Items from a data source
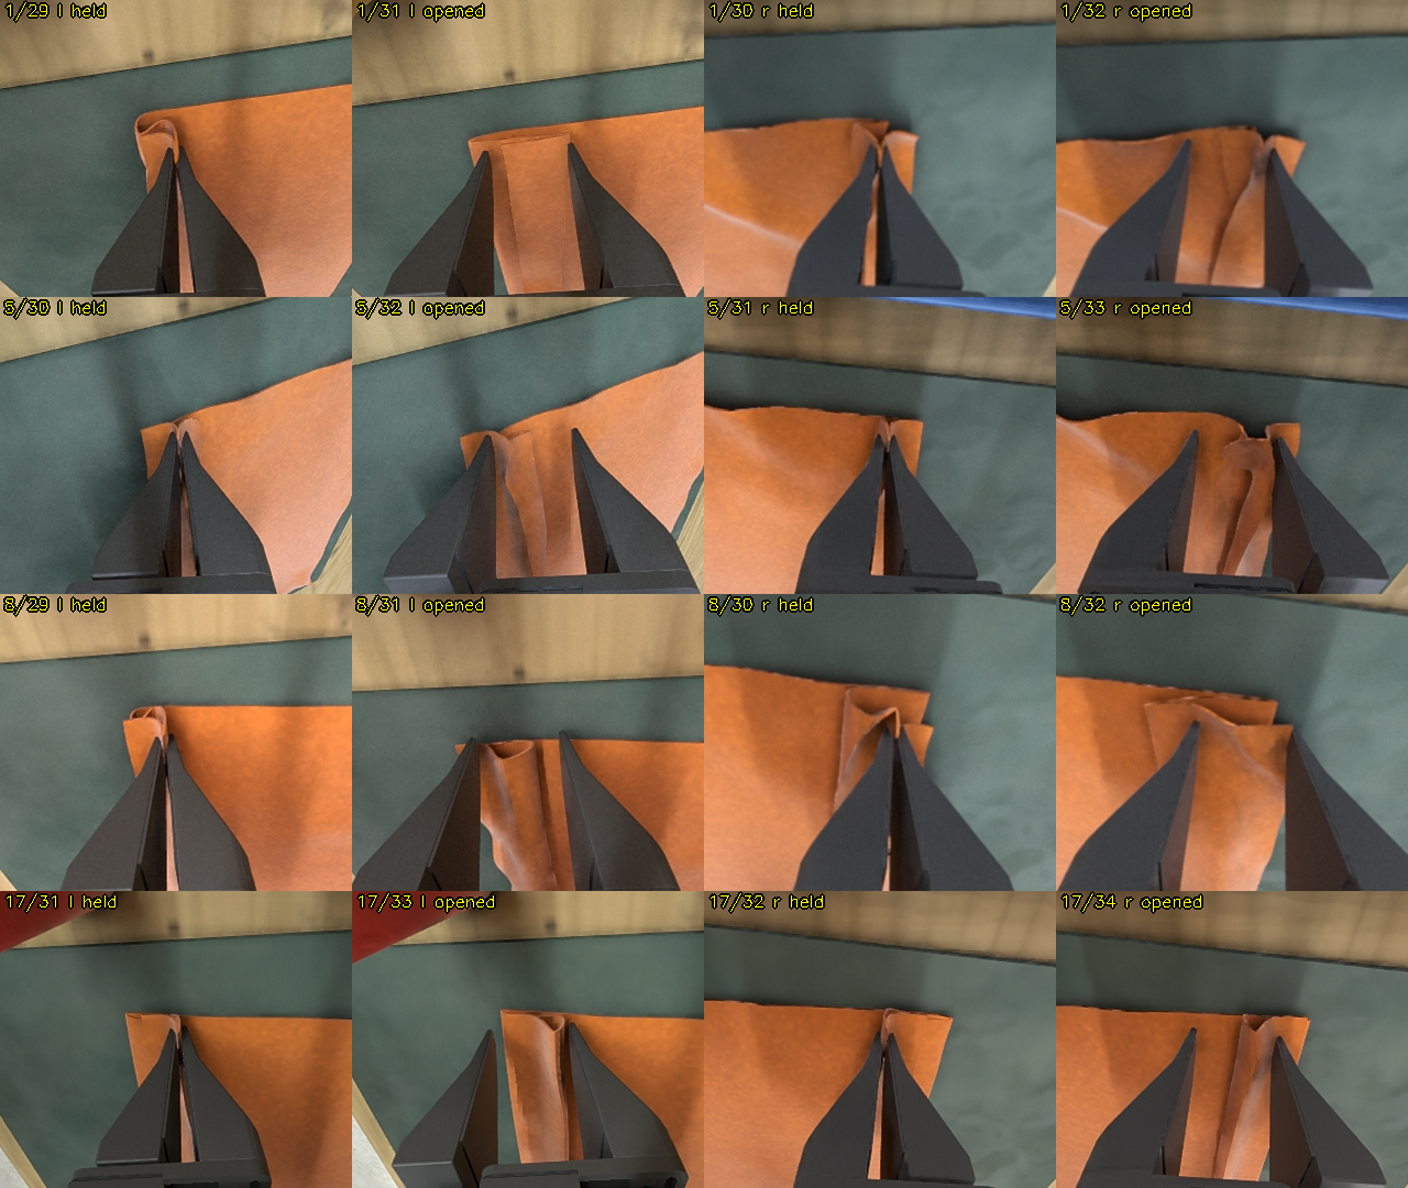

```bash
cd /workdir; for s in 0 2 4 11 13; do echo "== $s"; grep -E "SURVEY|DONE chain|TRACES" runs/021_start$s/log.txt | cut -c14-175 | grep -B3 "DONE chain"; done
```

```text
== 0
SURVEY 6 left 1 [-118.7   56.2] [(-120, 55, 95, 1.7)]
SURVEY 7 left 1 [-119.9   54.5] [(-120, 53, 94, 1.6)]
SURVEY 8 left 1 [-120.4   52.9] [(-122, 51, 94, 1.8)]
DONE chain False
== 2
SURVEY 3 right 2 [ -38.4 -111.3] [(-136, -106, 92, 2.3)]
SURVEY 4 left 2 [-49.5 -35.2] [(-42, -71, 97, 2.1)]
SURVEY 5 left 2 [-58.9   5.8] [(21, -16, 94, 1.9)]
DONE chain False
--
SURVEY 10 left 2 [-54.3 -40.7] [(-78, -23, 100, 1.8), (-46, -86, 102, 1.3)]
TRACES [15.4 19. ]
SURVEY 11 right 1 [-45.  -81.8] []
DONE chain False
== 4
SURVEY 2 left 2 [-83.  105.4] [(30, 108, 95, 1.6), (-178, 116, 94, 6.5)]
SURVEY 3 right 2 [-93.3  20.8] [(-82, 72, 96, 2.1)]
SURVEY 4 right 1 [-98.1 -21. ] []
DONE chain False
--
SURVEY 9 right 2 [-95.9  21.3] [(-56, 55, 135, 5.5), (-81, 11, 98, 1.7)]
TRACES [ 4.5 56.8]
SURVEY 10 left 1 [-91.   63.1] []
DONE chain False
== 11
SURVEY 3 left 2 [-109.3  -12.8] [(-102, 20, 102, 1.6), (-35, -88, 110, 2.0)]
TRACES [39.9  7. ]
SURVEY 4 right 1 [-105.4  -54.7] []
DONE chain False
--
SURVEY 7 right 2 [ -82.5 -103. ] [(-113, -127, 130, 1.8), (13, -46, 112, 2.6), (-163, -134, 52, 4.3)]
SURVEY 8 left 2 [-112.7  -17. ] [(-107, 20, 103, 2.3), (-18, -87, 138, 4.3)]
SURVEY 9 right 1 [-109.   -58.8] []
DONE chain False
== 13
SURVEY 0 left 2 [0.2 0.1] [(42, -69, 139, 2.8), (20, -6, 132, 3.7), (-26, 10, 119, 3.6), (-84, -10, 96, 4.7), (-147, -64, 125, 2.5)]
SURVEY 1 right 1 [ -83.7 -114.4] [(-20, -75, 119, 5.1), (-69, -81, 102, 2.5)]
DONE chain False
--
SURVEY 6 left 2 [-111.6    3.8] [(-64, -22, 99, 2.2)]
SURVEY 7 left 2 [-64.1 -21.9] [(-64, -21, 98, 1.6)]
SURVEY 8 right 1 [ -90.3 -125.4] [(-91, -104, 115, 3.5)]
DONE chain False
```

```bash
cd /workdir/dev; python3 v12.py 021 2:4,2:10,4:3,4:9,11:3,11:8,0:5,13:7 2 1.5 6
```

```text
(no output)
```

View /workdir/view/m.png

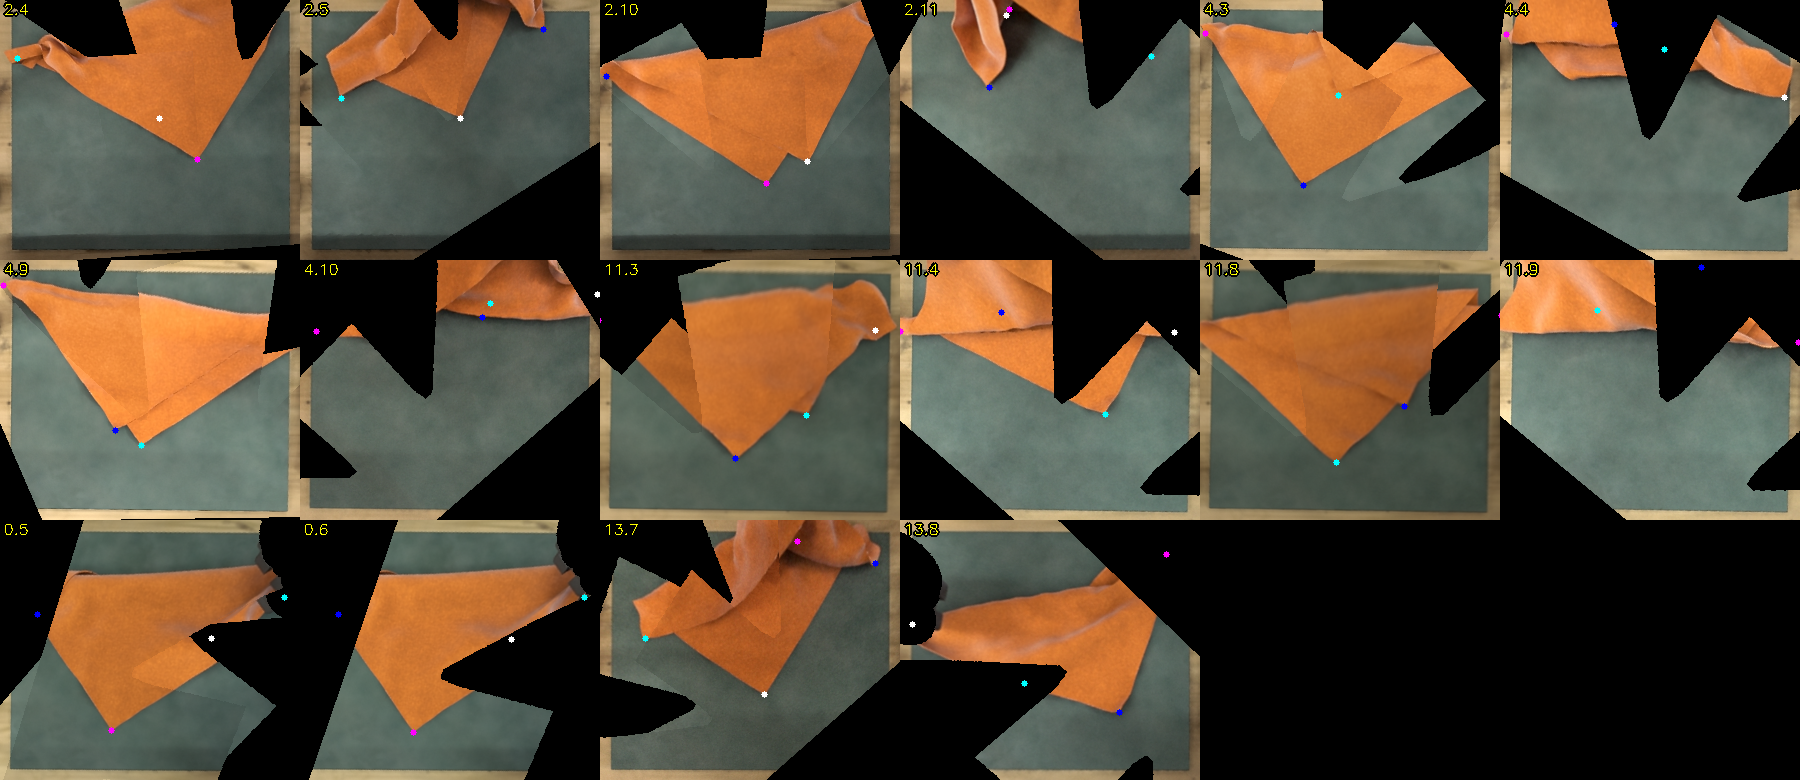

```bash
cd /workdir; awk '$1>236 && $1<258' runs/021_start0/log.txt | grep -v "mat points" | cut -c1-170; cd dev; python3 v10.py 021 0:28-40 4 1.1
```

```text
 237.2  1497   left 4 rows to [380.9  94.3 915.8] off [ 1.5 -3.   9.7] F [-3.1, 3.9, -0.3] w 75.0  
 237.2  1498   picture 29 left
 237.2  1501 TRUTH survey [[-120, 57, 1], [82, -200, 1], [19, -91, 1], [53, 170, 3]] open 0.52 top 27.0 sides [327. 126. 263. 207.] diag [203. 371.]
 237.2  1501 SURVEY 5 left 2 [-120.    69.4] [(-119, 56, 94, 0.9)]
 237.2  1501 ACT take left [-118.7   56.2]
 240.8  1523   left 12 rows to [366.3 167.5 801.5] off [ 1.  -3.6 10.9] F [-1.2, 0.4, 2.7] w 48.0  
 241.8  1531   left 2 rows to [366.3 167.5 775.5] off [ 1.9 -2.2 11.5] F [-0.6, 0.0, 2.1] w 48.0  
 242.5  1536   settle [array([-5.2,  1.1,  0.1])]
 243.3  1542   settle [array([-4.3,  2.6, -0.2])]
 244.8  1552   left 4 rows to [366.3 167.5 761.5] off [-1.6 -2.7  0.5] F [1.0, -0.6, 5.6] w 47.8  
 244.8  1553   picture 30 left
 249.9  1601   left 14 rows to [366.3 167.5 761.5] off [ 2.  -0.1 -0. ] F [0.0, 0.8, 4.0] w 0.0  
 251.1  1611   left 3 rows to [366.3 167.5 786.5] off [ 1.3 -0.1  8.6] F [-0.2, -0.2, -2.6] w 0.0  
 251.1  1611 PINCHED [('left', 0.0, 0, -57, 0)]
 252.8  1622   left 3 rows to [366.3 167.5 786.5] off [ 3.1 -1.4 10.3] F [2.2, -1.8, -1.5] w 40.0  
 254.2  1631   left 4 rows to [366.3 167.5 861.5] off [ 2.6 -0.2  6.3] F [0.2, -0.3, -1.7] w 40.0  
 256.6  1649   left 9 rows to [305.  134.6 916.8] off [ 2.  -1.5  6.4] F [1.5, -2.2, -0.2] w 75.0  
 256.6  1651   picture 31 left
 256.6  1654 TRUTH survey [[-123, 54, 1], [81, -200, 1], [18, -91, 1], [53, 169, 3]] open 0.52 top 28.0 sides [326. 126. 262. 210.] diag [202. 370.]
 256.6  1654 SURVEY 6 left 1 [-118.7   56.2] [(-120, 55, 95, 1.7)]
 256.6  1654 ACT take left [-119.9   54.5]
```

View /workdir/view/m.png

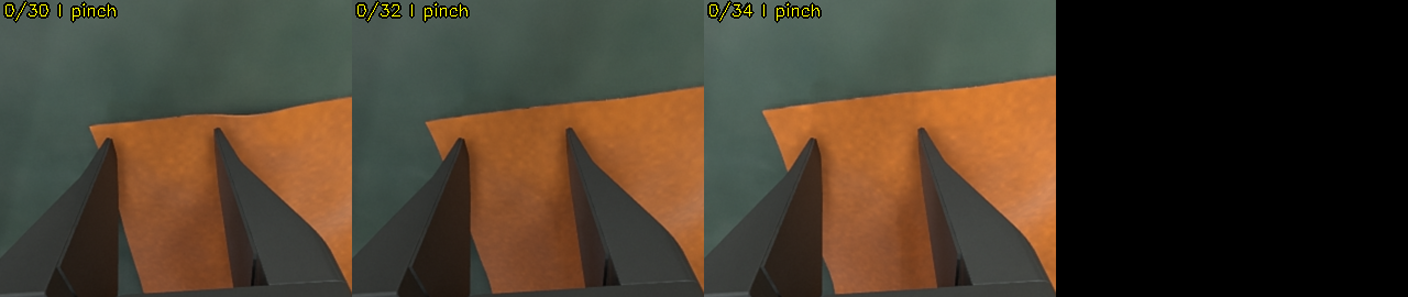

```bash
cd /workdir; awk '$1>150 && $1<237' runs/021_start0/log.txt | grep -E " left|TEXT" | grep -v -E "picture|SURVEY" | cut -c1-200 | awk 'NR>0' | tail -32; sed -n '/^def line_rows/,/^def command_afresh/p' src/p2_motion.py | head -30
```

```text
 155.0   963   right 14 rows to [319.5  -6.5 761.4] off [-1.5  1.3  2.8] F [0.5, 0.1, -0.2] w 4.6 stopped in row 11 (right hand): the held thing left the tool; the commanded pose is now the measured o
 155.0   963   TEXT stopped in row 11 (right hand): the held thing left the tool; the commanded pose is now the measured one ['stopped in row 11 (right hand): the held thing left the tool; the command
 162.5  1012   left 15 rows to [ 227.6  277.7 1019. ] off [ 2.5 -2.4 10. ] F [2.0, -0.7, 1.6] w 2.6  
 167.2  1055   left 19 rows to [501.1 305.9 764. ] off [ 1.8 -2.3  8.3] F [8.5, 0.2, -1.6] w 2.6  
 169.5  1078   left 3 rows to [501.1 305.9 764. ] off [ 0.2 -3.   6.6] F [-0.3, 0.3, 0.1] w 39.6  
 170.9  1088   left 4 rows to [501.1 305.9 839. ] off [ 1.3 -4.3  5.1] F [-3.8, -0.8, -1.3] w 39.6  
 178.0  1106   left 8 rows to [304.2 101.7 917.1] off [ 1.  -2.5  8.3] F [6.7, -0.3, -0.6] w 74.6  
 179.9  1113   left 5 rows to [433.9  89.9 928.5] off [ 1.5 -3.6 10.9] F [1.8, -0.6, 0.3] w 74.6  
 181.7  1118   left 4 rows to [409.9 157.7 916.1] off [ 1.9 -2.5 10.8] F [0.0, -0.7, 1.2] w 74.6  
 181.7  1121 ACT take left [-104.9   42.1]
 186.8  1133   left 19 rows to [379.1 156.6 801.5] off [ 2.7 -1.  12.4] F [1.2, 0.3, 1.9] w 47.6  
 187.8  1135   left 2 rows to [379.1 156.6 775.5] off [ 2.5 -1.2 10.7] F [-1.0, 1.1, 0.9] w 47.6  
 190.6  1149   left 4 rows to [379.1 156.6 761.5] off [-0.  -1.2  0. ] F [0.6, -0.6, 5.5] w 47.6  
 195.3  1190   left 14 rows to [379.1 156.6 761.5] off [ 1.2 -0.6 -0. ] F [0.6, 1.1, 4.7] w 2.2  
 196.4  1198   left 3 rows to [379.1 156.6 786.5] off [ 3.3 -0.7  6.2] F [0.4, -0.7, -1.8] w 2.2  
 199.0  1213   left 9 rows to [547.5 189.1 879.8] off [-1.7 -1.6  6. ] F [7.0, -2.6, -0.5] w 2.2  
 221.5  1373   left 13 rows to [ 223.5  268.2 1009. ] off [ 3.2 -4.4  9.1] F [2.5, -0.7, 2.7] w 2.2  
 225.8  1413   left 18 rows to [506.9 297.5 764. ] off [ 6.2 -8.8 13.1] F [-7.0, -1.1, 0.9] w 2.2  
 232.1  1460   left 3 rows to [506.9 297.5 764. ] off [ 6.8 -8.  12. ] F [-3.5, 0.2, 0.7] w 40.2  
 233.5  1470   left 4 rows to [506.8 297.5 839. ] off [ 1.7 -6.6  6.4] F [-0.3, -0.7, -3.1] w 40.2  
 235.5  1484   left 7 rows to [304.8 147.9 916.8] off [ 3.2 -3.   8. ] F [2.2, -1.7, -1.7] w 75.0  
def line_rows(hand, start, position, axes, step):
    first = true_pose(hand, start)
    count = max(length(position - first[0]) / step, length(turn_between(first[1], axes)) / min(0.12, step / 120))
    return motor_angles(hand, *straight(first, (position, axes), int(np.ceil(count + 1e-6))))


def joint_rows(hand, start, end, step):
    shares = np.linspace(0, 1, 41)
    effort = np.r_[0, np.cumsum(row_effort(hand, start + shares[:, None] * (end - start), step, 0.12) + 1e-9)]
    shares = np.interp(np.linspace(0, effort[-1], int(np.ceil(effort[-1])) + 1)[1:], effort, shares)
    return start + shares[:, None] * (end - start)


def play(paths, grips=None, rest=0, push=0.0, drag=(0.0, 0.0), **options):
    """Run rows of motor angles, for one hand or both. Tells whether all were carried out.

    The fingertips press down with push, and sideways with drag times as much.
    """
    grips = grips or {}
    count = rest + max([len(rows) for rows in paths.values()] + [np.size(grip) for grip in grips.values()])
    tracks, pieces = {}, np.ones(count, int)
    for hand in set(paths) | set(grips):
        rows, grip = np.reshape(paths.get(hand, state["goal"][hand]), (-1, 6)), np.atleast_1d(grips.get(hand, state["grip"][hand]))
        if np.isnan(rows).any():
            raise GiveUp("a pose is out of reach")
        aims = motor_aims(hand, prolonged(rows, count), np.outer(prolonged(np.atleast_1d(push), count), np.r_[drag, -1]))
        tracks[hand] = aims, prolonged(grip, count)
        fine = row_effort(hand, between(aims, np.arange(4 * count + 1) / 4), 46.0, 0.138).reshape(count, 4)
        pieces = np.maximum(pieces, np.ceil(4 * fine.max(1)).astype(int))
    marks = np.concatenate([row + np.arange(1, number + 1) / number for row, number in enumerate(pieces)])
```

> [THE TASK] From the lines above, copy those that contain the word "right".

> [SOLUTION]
SURVEY 3 right 2 [ -38.4 -111.3] [(-136, -106, 92, 2.3)]
SURVEY 11 right 1 [-45.  -81.8] []
SURVEY 3 right 2 [-93.3  20.8] [(-82, 72, 96, 2.1)]
SURVEY 4 right 1 [-98.1 -21. ] []
SURVEY 9 right 2 [-95.9  21.3] [(-56, 55, 135, 5.5), (-81, 11, 98, 1.7)]
SURVEY 4 right 1 [-105.4  -54.7] []
SURVEY 7 right 2 [ -82.5 -103. ] [(-113, -127, 130, 1.8), (13, -46, 112, 2.6), (-163, -134, 52, 4.3)]
SURVEY 9 right 1 [-109.   -58.8] []
SURVEY 1 right 1 [ -83.7 -114.4] [(-20, -75, 119, 5.1), (-69, -81, 102, 2.5)]
SURVEY 8 right 1 [ -90.3 -125.4] [(-91, -104, 115, 3.5)]
 155.0   963   right 14 rows to [319.5  -6.5 761.4] off [-1.5  1.3  2.8] F [0.5, 0.1, -0.2] w 4.6 stopped in row 11 (right hand): the held thing left the tool; the commanded pose is now the measured o
 155.0   963   TEXT stopped in row 11 (right hand): the held thing left the tool; the commanded pose is now the measured one ['stopped in row 11 (right hand): the held thing left the tool; the command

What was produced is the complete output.